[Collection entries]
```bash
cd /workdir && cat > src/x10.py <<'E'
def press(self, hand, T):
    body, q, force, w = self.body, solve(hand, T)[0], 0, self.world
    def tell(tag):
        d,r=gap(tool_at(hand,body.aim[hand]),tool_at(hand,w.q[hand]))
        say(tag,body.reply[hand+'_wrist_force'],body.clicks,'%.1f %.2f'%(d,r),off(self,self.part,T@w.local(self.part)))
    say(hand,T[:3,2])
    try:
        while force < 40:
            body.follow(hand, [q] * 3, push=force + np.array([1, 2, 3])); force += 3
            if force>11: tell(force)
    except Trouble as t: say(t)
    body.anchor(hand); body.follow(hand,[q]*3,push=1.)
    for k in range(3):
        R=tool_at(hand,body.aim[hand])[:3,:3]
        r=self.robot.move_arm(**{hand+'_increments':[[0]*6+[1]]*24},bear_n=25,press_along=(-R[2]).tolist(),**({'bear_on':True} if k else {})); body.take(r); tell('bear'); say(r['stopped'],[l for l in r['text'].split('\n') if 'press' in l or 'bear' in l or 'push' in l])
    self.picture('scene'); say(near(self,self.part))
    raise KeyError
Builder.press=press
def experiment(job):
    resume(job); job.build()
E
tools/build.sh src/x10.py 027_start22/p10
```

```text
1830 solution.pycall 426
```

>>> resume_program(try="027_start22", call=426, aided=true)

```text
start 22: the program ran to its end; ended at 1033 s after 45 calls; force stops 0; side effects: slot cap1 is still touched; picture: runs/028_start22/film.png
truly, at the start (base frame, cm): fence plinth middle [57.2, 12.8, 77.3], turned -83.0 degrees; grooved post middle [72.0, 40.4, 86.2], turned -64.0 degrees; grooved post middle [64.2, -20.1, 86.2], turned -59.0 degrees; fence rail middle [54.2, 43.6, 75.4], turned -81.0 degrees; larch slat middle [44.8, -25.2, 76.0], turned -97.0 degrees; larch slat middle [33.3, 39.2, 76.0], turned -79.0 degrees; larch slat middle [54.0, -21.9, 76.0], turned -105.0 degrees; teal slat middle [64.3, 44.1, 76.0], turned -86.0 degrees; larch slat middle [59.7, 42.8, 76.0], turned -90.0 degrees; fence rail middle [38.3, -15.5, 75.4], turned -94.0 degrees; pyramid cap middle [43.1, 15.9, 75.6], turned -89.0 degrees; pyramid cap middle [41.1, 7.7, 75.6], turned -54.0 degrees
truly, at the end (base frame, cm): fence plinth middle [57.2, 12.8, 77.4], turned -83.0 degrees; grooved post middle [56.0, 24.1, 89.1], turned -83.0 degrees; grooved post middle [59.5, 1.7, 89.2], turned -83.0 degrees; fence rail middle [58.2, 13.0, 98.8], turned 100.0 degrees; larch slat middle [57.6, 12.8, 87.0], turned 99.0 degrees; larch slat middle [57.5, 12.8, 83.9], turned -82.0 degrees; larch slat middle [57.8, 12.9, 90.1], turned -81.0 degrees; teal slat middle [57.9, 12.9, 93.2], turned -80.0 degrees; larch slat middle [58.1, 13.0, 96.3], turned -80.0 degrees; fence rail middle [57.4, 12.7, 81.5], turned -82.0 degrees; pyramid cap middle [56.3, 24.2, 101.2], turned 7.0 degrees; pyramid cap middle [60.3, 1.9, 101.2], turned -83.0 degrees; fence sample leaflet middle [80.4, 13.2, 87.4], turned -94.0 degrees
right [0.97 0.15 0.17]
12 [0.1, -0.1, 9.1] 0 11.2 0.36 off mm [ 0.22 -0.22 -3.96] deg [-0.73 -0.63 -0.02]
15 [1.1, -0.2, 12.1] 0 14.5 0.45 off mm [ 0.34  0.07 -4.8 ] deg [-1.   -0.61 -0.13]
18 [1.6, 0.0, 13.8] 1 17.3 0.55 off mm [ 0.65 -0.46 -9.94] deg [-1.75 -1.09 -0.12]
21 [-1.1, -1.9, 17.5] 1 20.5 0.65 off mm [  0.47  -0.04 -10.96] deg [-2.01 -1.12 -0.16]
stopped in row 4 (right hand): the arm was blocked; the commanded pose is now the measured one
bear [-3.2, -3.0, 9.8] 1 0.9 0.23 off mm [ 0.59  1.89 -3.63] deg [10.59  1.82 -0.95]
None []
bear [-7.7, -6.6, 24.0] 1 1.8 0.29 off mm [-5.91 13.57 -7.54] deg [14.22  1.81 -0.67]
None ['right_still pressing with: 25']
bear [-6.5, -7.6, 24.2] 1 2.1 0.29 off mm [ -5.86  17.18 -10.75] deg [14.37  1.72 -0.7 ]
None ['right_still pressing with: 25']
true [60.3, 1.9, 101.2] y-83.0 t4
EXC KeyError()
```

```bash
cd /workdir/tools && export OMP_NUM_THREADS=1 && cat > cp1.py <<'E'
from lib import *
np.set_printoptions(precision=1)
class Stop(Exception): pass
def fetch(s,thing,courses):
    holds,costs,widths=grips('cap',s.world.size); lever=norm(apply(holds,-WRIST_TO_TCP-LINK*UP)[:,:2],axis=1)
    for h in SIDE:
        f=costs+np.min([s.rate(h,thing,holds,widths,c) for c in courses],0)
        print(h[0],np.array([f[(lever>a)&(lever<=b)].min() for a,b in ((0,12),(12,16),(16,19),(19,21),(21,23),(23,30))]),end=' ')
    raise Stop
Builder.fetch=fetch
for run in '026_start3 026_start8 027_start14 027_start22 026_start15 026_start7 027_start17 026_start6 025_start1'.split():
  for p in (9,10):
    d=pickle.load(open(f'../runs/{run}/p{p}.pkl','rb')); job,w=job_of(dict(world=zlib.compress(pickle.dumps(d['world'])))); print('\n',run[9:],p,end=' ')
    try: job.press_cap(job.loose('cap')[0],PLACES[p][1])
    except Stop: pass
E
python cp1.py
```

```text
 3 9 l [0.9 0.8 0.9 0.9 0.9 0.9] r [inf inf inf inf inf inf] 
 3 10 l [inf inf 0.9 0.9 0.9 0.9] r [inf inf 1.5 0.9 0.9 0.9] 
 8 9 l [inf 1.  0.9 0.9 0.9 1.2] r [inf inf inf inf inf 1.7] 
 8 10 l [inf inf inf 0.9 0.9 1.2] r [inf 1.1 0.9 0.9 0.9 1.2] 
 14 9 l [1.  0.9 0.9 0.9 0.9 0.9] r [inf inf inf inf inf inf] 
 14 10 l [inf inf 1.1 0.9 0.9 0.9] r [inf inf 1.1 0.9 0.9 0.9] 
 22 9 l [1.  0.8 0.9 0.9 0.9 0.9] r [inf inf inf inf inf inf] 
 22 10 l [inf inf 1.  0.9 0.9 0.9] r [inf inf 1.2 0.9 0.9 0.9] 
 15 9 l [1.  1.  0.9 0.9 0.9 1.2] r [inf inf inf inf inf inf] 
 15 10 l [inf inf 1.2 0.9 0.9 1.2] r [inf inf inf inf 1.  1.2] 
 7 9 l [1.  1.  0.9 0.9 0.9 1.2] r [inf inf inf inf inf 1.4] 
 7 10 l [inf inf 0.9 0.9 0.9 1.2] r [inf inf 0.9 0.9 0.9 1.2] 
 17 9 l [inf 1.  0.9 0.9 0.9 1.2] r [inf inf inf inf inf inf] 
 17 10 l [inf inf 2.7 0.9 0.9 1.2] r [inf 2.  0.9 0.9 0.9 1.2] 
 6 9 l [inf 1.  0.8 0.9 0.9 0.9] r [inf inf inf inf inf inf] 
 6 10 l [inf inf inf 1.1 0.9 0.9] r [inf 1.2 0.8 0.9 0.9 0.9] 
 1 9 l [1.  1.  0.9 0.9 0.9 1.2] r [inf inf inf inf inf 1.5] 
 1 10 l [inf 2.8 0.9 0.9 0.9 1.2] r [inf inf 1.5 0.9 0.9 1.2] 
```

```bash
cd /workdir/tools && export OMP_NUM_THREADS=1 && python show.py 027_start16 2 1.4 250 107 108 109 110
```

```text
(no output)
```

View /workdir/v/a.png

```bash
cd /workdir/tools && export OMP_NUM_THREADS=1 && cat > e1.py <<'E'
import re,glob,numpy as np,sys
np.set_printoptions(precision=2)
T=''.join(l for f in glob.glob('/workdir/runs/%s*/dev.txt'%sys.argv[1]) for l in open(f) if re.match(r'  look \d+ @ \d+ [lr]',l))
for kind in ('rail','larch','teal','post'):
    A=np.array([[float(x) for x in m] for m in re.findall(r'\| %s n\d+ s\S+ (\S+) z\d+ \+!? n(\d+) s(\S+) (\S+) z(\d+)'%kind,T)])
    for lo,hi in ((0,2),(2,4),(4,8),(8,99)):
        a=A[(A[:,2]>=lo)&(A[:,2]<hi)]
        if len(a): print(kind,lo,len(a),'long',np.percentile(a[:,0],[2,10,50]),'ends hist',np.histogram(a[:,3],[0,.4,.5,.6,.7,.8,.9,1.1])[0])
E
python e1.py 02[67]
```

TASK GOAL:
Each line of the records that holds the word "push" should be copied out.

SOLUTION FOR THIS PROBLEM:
            body.follow(hand, [q] * 3, push=force + np.array([1, 2, 3])); force += 3
    body.anchor(hand); body.follow(hand,[q]*3,push=1.)
        r=self.robot.move_arm(**{hand+'_increments':[[0]*6+[1]]*24},bear_n=25,press_along=(-R[2]).tolist(),**({'bear_on':True} if k else {})); body.take(r); tell('bear'); say(r['stopped'],[l for l in r['text'].split('\n') if 'press' in l or 'bear' in l or 'push' in l])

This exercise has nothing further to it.